All I can say is thanks… and let’s hope the community will increase support and maybe some corporate sponsors come back on board and keep ardour alive for at least another 10 years… I can’t do without it anymore…

@pablo: ardour came first. JACK grew out of the intersection of discussions on the LAD mailing list about the need for something like JACK, and splitting ardour’s internal audio engine out into its own program.

hi Paul,

just stopping by to say thanks. I am very grateful for your software. it is a godsend for people like me who are not pro’s at all, rather occasional amateur a few times a year, but still need a more advanced tool than audacity to mix/record audio with. Thanks and best wishes!

matthias

I remember the heroic debuts of Paul (Barton) Davis in the early moments of the 21century. Notably the sympathic Softwerk (http://softwerk.sourceforge.net/) wich was a worthy attempt to offer a very “roots” sequencer like the old ones. (hint: I am a big fan of Tangerine Dream).

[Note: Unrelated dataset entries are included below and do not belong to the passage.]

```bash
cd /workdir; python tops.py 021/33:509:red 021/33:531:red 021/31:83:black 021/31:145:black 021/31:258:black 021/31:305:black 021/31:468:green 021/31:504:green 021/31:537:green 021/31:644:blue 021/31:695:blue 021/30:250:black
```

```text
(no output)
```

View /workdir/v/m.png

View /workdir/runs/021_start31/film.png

At theses times, there were very few audio softwares for Linux and the page of Dave Phillips was the main source of news for the rare E.T fallen on earth with a taste for Unix. Csound was, then, one of the obvious choice for sound creation, but non free, and Paul tried aswell to adress this problem with an alternative multithreaded version called Quasimodo. However it wasn’t succesfull. Probably a too ambitious project or some licensing issues remained ? Anyway, audio languages like Puredata made maybe more sense for what could be seen as the modern incarnation of the analog modular. On the bright side, Paul made later a few important strategic developpments like the drivers for the RME cards (may be the first professionnal card under Linux), the Jack audio server and Ardour of course.

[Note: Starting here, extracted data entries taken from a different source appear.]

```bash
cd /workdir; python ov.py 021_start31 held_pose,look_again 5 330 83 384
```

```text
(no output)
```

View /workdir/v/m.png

I can only say thank you to Paul Davis for Ardour as there is still no real solid alternative, and not sure most of us would have been able to choose Linux for making music without it.

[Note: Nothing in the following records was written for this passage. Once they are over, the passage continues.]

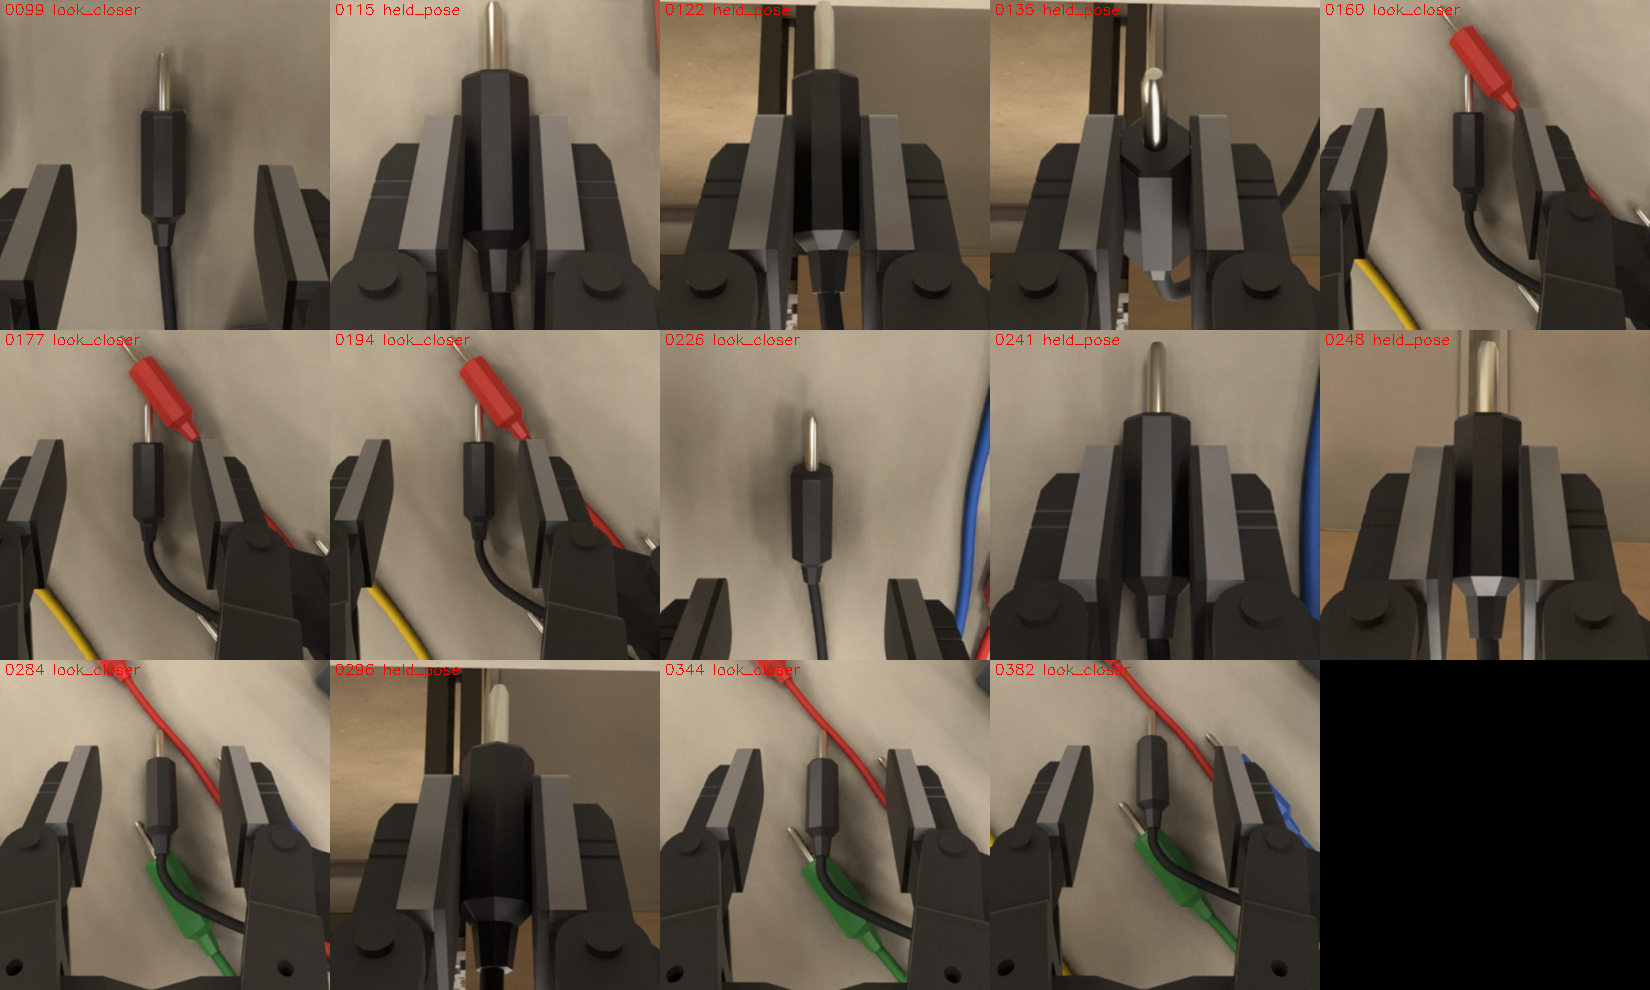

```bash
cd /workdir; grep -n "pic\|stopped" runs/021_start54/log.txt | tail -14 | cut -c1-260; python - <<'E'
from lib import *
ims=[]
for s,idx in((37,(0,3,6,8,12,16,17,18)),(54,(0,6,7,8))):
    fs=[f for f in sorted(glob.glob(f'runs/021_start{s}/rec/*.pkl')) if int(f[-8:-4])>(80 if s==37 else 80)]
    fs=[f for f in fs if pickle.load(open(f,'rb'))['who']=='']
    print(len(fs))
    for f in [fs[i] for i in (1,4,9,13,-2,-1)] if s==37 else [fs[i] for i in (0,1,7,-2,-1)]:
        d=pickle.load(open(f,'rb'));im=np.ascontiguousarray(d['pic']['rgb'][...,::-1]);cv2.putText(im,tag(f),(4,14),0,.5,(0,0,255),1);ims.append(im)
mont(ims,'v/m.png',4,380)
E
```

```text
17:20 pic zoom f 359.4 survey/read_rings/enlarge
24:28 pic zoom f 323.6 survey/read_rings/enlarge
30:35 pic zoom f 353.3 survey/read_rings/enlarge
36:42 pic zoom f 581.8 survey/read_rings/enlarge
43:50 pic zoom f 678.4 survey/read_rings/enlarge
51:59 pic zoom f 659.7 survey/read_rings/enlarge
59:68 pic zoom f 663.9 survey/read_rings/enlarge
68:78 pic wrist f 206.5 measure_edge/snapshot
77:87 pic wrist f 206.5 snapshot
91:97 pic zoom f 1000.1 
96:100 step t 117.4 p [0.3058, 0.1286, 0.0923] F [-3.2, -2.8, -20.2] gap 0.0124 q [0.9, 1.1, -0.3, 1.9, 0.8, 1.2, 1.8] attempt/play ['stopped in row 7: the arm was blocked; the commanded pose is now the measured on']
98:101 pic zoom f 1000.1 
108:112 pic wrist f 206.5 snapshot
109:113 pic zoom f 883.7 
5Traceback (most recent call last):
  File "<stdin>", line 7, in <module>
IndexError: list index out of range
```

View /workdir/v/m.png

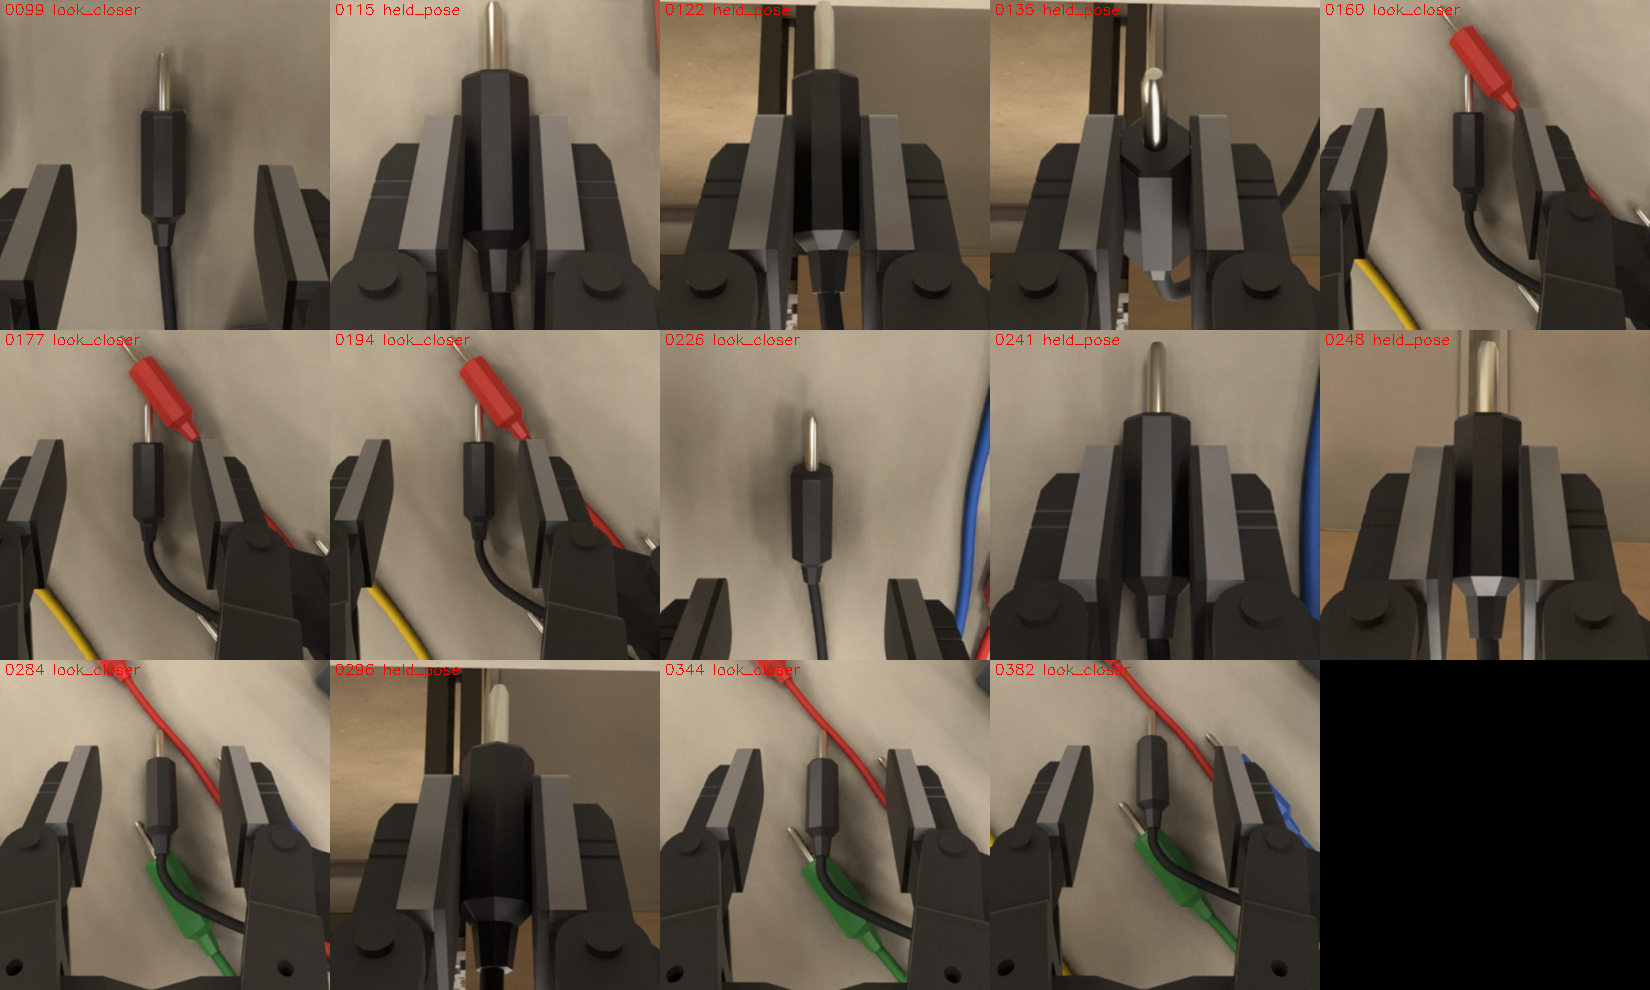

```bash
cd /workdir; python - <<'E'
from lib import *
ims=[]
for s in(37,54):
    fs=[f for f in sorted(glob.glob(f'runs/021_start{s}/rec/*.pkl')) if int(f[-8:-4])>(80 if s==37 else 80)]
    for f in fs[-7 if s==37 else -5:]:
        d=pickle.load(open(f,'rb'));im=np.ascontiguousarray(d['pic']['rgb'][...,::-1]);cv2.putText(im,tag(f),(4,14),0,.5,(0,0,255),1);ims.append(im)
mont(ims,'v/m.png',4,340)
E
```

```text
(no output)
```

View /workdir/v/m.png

Wow! It seems like only yesterday. Paul, I still have tons of pics of ardour1 and 2 from the stage you posted here, through all its stages of puberty. If you ever want to put together a ‘first child’ type of scrap book lemme know.

happy anniversary, paul!

i think it was in 2002 where i gave my first public demonstrations of ardour at LinuxTag in Karlsruhe… we somehow had a stream player hooked up to ardour (i think it was xmms-jack), some mixer and a few other rudimentary jack apps, and the setup totally freaked out a nationwide radio guy that was visiting our booth :smiley:
that was one of two major contacts that were made. the other involved some company behind the X consortium who wanted to push their own network audio layer on top of X11 - i failed to convert him to jack then…
then again, those were the days where every other command you typed was kill -9 jackd :smiley:

nice to see ardour thriving. the non-jack network audio layer has faded into oblivion, though…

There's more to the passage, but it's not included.